“They’re all right, if you know how to handle ’em. Take that boy of mine up there on the cargo. Mighty good boy. I got ’im tied up with rope just now. Came in drunk and kinder ugly last night. But he’s comin’ out of it. I’ll buy him a bracer at the next stop, and he’ll be all right. Best boy on the road.”

Bill spoke always with conviction. He finished off each sentence with ejaculations suitable only to the pulpit. Then he spat.

“I wouldn’t go home for a million dollars. Can’t stand the damned sissies back there. Give me roughnecks! I ain’t got much use for them society fellows. I’ve got a brother in Minneapolis. He was a regular guy when we was kids. Could lick anybody in school. But he made a lot of money and married one of them fiddle-ly-diddle-lies, and went all to pieces. I came home to see him two years ago. He met me at the station with a big car, all dressed up in a fur overcoat, and he says, ‘Bill, you’re just in time for luncheon.’ I looked at him. I says, ‘I guess you mean lunch, don’t you?’ He took me to a regular mansion. Out came the fiddle-ly-diddle-ly. He says, ‘Mable, may I present my long-lost brother from Honduras?’ Christ! Why couldn’t he say, ‘Bill, meet the old woman’? She holds out her hand, way up in the air, like they do in the movies, and says, ‘Charmed, I’m sure.’ God!”

He gave the wheel a violent twist, and we shot around a mountain cliff. He drove along a narrow precipice with one wheel almost hanging over the rugged gulch below.

“They took me down to ‘luncheon.’ One of them big English stiffs in a boiled shirt came out and gave us each a little cup of soup and a cracker. I just looked at my brother. ‘Joe,’ I says, ‘ain’t this lime-juicer goin’ to give us nothin’ to eat?’ He says, ‘We’ll have dinner in the evening; you’ll soon get accustomed to it.’ ‘Accustomed hell!’ I says; ‘to-night I’ll be down in a restaurant, gettin’ a regular feed. I’ll be eatin’ corn-beef and cabbage, same as you used to eat. I ain’t sore at you, Joe, I’m disappointed. You was a regular guy before you got them society ideas.
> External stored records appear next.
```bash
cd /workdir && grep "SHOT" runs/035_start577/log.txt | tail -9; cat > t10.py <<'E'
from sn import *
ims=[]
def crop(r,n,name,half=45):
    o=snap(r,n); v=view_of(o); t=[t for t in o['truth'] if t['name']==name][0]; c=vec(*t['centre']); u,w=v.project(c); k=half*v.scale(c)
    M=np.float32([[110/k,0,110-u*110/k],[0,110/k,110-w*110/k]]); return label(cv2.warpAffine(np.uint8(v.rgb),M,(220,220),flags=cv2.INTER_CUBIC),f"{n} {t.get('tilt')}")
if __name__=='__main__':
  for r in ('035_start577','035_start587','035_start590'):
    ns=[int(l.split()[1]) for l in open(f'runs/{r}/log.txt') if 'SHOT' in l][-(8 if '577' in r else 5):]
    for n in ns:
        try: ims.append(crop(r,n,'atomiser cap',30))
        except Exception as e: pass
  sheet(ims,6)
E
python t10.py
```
But you don’t make a sissy out of me. I’m goin’ straight back to Honduras.’”

He drove along the precipice with savage relish. Presently, as we passed a little native farm in a rugged valley, he called my attention to it.

“That’s where my wife comes from. No fiddle-ly-diddle-ly for me. She’s an Indian—pure-blooded Indian—but she’s white—whiter’n you are—and a damned good wife, too. We don’t take luncheon in our house. We eat lunch. Luncheon! Christ!”

VI

No one having shot at us from the hills or blown up a bridge, we raced into Tegucigalpa in the early afternoon.

Every one in the Capital was awaiting the revolution, but the city remained unperturbed.